MacRoumers

In spite of redesigning its Podcasts app with iOS 14.5, long-standing bugs within the app persist, and Apple has introduced a range of new crippling usability problems, according to hundreds of reports from users across Twitter and Reddit.



Apple’s iOS 14.5 update, accompanied by iPadOS 14.5 and macOS Big Sur 11.3 brought a major overhaul of the Podcasts app, including a new design, a re-thought system of “following” shows instead of “subscribing,” a new centralized location to change new episode notifications, in-app paid podcast subscriptions for the first time, and more.



Apple’s Podcasts app has been infamous among some podcast enthusiasts for its range of long-standing bugs and unreliability. Such bugs have included skipping playback, inaccurate timestamps, skewed UI elements, and unresponsive scrolling.

One of the most bemoaned aspects of Apple’s Podcasts app has been its issues with syncing, where users have found that the app outright fails to sync episodes added to a library, individual podcast settings, and listened to episodes across devices.

Such problems have supported the rise of some third-party podcast apps such as Overcast, Pocketcasts, and other apps that do not have so many debilitating bugs.

Some users hoped that the overhaul of Podcasts in iOS 14.5 would put an end to these long-suffered problems, but the updated app seems to have included a range of crippling new issues for some users, in addition to the previous problems that have not been resolved.

The biggest problem seems to be related to Apple’s re-thought system of following Podcasts, which has replaced subscribing and adding episodes to the library.

For some users, the Podcasts app is now adding and downloading every unlistened episode of every followed podcast to users’ libraries, in some cases stretching back years and many hundreds of episodes.

Some users are reporting that having hundreds of old episodes added to their device is also using massive amounts of mobile data.

The only way to practically use the app for affected users is to manually mark every unplayed episode of every podcast a user subscribes to as played, one by one. Worse still, users will have to continue marking every episode of a podcast that they do not want to listen to as played in order to remove it from view.

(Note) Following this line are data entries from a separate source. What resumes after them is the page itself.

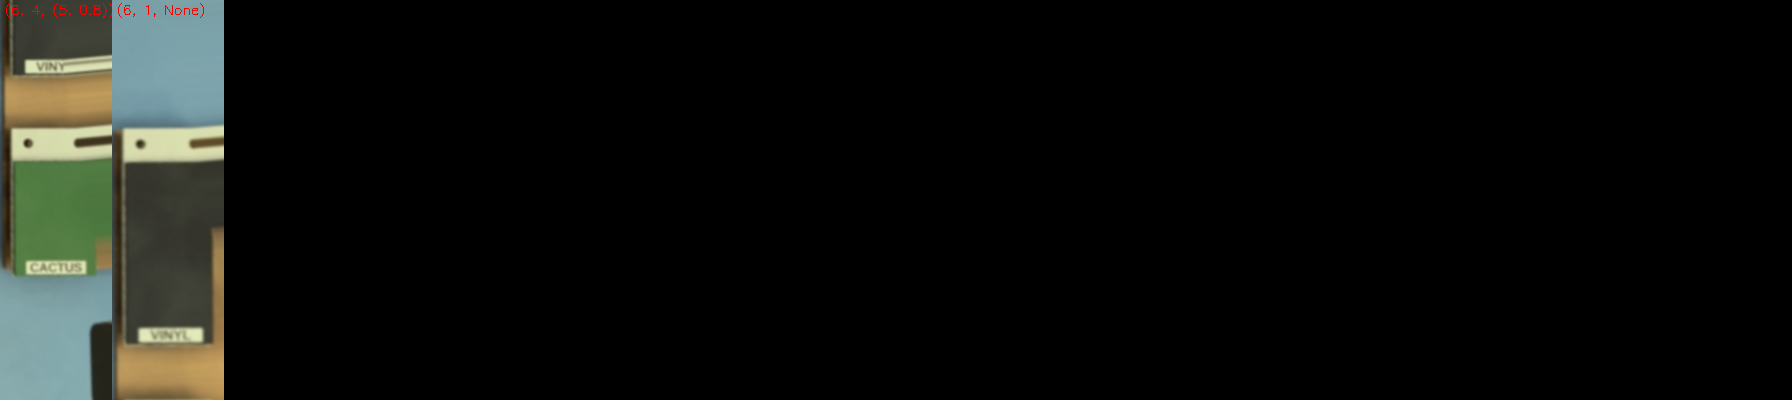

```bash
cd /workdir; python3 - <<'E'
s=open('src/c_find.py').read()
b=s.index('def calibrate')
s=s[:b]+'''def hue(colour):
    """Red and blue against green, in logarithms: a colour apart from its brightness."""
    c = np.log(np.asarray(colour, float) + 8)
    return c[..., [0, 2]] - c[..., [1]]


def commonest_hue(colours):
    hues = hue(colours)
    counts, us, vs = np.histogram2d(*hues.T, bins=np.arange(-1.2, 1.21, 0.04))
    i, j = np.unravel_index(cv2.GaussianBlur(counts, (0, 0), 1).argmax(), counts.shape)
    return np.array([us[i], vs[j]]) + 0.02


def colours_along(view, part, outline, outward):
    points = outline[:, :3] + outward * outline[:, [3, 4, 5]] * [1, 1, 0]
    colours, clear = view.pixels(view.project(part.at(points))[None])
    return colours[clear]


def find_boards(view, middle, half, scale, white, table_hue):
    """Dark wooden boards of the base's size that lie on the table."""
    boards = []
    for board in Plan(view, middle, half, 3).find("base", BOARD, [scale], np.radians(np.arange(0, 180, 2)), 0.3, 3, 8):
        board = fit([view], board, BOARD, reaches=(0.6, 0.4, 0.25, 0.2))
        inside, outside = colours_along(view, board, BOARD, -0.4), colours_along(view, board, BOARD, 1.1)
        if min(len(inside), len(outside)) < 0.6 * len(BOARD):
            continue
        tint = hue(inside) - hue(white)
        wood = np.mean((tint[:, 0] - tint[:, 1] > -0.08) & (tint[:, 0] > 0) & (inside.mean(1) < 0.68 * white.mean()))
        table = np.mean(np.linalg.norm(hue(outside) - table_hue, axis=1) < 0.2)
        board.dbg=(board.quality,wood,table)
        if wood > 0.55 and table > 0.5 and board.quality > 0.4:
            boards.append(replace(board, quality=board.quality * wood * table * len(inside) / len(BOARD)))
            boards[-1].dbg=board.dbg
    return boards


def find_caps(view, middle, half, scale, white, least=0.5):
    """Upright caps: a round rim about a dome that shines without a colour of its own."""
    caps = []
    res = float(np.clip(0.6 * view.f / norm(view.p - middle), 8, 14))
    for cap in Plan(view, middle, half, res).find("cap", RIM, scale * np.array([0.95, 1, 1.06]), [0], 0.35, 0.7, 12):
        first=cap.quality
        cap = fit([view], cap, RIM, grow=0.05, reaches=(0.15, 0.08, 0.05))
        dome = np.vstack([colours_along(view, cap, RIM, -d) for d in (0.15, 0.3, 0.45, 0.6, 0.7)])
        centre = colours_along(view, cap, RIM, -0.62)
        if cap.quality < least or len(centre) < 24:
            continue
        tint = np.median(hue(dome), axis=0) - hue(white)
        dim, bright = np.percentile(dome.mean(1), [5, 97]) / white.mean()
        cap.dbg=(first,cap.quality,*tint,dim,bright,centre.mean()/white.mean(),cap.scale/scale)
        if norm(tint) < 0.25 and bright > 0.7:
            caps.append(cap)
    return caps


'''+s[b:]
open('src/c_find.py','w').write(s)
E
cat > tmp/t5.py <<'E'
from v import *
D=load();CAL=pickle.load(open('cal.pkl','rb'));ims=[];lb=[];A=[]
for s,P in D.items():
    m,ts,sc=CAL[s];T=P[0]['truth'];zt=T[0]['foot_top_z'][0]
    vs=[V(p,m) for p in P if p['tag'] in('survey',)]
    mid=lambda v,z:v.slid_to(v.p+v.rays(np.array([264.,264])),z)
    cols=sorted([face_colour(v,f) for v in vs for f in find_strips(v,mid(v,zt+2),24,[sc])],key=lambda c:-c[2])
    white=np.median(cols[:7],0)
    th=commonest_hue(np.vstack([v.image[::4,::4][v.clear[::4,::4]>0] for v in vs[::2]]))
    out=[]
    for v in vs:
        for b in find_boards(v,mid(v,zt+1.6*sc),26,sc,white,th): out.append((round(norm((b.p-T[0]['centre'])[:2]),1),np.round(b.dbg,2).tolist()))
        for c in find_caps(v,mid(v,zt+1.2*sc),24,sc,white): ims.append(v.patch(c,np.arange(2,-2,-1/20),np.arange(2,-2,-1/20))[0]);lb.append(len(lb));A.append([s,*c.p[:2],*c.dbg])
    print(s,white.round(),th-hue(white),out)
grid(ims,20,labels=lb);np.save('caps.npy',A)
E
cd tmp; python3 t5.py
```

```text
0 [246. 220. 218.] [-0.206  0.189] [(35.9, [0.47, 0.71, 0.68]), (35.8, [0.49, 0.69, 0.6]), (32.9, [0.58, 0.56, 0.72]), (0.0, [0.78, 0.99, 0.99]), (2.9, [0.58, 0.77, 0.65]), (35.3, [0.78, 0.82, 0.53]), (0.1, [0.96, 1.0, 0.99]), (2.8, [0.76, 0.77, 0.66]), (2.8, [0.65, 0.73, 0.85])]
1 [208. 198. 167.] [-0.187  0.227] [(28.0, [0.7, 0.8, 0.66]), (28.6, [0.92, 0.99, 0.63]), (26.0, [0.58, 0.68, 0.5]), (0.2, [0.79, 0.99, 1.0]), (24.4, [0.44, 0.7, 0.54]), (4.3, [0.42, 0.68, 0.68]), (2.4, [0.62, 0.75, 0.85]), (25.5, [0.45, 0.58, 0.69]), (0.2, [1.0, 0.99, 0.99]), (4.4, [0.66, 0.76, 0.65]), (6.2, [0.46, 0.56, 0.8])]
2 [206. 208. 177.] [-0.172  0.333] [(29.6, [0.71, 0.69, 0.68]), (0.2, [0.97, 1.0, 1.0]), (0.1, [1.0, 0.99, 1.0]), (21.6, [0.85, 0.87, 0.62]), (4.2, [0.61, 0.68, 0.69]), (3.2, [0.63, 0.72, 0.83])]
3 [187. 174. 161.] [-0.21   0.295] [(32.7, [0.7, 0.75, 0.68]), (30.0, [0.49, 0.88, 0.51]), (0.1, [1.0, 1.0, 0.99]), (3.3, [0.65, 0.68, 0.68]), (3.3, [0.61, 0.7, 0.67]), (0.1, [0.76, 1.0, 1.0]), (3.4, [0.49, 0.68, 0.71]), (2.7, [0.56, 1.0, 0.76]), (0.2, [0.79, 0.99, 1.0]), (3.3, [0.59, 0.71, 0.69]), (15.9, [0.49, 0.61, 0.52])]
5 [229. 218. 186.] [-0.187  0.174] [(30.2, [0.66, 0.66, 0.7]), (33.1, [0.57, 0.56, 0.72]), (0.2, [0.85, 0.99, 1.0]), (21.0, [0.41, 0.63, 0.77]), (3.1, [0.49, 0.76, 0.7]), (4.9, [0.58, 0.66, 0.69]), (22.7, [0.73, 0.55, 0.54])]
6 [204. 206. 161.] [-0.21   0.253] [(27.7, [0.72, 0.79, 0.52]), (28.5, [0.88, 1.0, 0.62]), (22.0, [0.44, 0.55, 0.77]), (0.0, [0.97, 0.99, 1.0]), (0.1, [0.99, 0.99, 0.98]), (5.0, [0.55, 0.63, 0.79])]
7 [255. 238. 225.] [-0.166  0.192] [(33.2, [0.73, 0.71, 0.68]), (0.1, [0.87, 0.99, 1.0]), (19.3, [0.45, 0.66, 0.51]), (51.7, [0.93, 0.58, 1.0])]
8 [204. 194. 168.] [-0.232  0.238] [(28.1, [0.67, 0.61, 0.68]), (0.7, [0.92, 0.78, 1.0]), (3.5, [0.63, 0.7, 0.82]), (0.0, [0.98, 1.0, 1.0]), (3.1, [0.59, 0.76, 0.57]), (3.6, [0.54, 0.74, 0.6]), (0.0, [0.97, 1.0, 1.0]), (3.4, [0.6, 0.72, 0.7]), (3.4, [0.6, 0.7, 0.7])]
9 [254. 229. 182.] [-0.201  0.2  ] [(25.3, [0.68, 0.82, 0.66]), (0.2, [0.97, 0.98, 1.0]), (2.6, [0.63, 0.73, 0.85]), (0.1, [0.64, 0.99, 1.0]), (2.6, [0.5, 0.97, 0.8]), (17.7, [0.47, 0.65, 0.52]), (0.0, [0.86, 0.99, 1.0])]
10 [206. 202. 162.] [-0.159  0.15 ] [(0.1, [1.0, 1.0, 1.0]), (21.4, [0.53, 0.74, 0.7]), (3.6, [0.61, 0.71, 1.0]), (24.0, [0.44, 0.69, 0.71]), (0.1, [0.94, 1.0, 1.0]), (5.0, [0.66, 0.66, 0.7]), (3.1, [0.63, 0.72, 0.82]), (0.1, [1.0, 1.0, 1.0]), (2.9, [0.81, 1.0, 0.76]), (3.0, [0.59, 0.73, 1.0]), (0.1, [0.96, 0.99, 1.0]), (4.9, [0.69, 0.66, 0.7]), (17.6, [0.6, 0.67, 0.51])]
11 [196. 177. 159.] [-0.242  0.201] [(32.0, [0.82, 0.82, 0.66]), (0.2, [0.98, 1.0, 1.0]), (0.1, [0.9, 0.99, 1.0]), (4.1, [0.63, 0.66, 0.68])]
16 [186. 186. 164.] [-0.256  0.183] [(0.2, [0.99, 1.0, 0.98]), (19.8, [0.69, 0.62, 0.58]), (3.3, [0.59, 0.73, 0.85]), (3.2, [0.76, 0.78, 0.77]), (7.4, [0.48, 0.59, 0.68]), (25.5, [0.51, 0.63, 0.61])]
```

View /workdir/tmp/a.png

Since you can no longer add an individual podcast to your library, you can also no longer remove a podcast from your library, leaving countless episodes in users’ lists with no way of removing them from view except marking them as played and toggling “Hide Played Episodes” on in Settings.

It is not yet clear if this is intended behavior, at least in part. Apple has fundamentally changed the way in which podcasts exist within a library in iOS 14.5. There is no longer a library that users can add episodes to. This means that the “library” side of podcasts that users now see is effectively the direct view of feeds, with all episodes on display, rather than what they have chosen to add or remove themselves.

Since Apple has hamstrung the library feature in iOS 14.5, effectively removing the ability to add or remove episodes, there is even greater confusion among users about how to remove or delete the hundreds of newly-added episodes.

If the hundreds of added episodes are intended, it seems to be a significant oversight, considering that most users do not want every unplayed episode of every podcast they follow in their library.

The new system is fine for listening to podcasts like watching a TV show, with podcasts such as Apple’s “The Line,” where users need to start from the first-ever episode and listen in chronological order, never skipping an episode. But for many types of podcasts, such as news podcasts, where it is pointless to listen to older episodes and users may want to sometimes skip an episode, it is actively obstructive.

All in all, many of these problems seem to be design changes rather than overt bugs, brought on by Apple’s virtual removal of the concept of an individual podcast library. Separate issues such as a bug preventing episode limits from working have only exacerbated this problem.

Other, more simple design changes in iOS 14.5’s Podcasts app have also met the wrath of users. Apple has removed the “recently updated” tab and the ability to see how many unplayed episodes there are per show. Podcasts are also now sorted by the order in which they were originally followed by default.

Yet there are also a number of newly-reported defects that join the pre-existing spate of bugs, such as crashing and long library load times.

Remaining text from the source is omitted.